Modeling shallow groundwater nitrate concentrations by direct coupling of the vadose and the saturated zone

In many aquifers in plains and valley basins, water movement and solute fate in the vadose zone is described without considering the actual depth of the groundwater table. However, for shallow groundwater conditions (i.e., when the water table is few meters below the ground surface), there is a feedback from the groundwater table on the soil moisture content which influences plant growth and evapotranspiration. Thus, an interactive coupling between vadose zone and groundwater processes is needed. In this research the implementation of a time step-based (direct) coupling between the soil water movement and nitrogen fate model SIMWASER/STOTRASIM and the groundwater flow and solute transport model FEFLOW is shown and applied to a part of an aquifer in southeast Austria. At the aquifer scale, areas with time step-based coupling are combined with areas of sequential coupling to account for shallow groundwater levels. To speed up the computation of vadose zone processes, a clustering approach is developed by grouping elements of similar groundwater level and nitrate concentrations time series together.
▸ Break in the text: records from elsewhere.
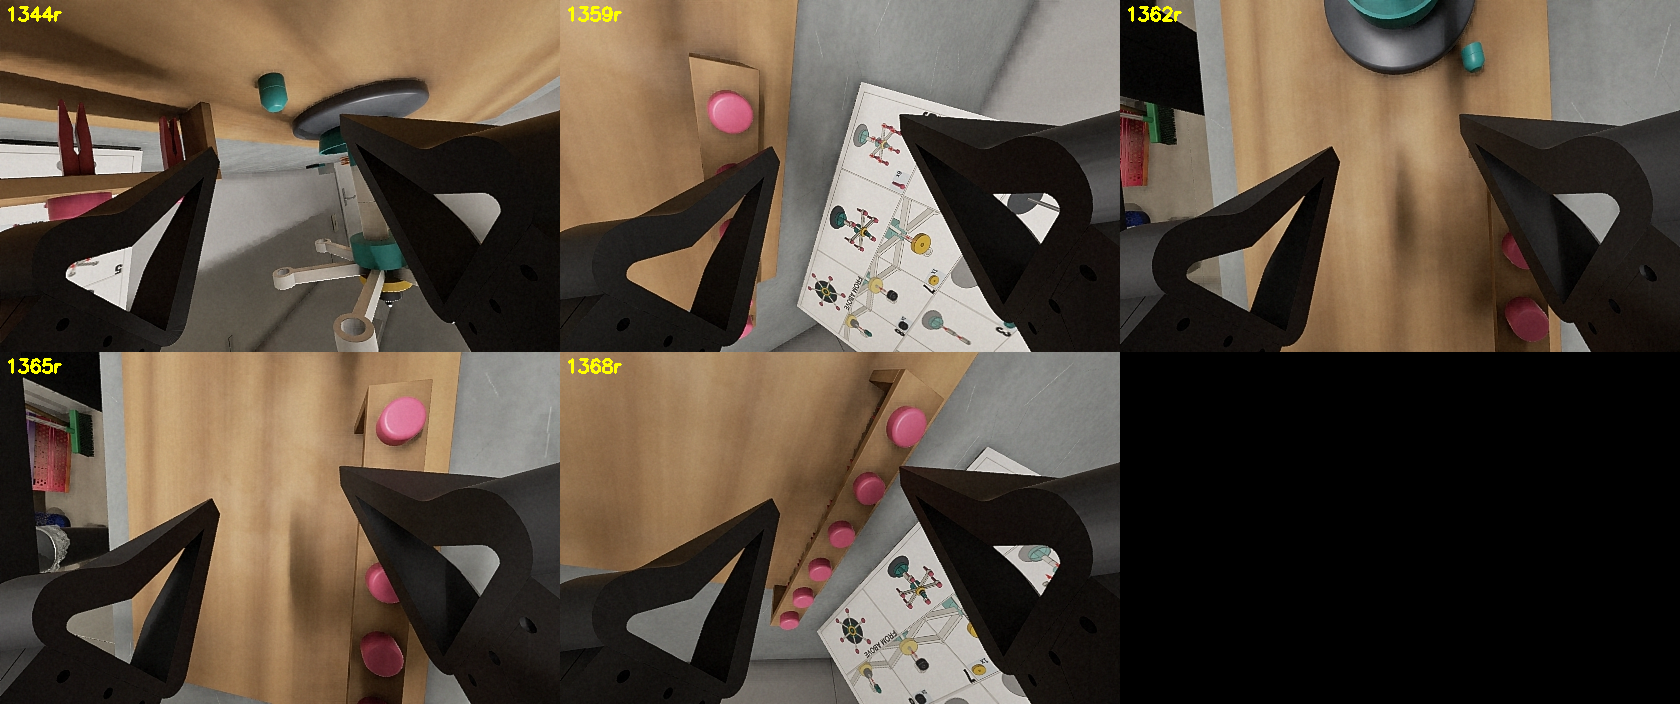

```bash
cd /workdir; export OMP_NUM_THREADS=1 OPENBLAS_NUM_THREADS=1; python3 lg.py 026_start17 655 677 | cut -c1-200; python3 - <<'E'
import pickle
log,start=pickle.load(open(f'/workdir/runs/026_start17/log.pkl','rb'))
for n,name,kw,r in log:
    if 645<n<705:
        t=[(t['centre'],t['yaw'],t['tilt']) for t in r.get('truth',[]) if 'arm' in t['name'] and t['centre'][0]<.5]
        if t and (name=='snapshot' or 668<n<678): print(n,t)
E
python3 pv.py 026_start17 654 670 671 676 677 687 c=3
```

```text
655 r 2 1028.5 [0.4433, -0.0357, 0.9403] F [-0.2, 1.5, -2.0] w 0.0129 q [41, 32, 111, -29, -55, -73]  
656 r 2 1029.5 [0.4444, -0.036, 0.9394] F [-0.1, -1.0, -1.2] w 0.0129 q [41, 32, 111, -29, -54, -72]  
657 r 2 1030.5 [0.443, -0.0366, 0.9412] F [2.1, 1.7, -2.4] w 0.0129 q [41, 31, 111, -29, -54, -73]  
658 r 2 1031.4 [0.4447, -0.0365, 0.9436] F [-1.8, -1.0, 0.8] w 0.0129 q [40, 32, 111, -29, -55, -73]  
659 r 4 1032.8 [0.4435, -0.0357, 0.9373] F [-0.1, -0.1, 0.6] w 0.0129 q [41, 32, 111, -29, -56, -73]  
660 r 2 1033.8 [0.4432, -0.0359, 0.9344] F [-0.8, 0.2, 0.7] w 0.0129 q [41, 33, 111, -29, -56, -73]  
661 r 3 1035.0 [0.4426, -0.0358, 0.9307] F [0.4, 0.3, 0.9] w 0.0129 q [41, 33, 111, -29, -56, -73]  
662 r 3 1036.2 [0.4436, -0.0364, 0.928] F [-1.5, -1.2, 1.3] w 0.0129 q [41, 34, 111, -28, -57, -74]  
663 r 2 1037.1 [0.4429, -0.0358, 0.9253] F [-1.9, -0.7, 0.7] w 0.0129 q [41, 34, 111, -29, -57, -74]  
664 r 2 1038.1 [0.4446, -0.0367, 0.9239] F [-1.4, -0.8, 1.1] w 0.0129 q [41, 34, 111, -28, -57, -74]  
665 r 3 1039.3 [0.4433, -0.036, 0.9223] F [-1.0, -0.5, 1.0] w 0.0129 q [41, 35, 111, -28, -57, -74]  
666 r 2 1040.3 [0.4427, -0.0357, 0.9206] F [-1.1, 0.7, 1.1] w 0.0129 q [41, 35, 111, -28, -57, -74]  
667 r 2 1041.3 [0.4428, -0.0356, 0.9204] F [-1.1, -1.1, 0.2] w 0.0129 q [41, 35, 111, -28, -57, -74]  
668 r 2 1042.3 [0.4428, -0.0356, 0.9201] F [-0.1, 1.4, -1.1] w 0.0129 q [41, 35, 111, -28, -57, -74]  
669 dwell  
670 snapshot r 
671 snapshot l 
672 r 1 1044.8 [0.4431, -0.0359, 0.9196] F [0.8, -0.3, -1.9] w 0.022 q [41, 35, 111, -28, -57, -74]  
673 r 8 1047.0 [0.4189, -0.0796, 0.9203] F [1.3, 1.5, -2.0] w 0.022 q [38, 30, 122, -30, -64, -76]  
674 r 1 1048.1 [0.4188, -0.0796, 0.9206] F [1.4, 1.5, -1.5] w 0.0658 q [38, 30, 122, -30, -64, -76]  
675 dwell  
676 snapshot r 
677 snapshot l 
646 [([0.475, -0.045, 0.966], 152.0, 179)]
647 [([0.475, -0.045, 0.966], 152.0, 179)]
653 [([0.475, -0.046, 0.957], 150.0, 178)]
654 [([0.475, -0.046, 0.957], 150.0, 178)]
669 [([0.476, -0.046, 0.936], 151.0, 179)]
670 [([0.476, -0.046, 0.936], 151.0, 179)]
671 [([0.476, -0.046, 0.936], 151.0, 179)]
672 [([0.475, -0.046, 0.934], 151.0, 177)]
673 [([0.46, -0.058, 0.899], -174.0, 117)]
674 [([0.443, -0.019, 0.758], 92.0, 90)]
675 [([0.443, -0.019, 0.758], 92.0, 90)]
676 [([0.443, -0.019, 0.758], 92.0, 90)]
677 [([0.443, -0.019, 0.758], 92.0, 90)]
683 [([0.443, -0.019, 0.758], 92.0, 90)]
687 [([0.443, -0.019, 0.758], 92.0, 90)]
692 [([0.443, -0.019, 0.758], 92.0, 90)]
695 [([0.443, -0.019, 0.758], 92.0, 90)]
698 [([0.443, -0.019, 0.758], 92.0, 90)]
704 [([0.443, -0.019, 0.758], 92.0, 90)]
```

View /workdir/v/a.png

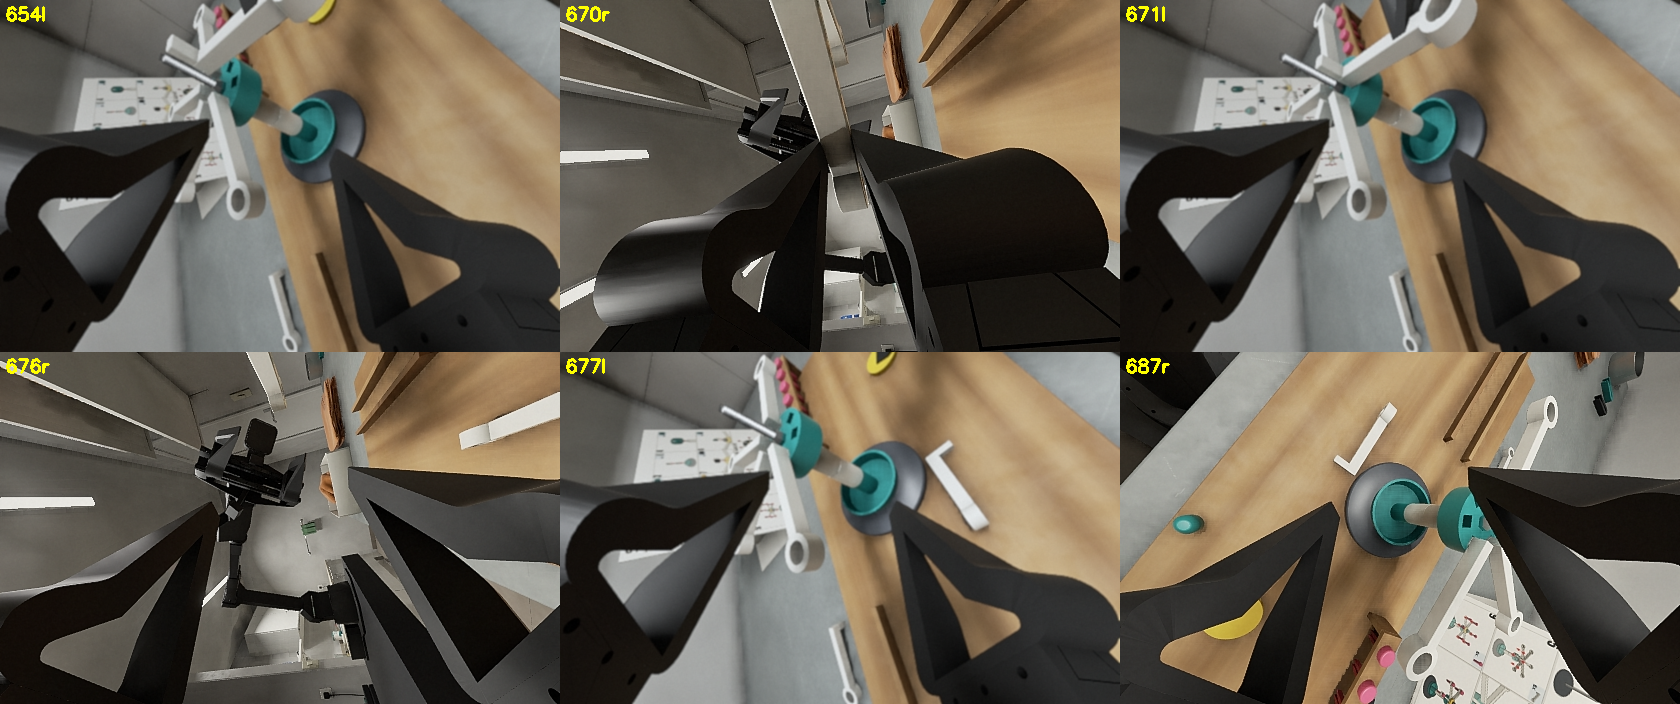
Through the comparison between direct and sequential coupling results, it is demonstrated that including the feedback in the coupling reduces simulated nitrate concentrations by about 10%. Thus, if shallow groundwater conditions exist, the time step-based approach allows considering the interaction between vadose and saturated processes, which may lead to improved compromises between agricultural land use and groundwater protection.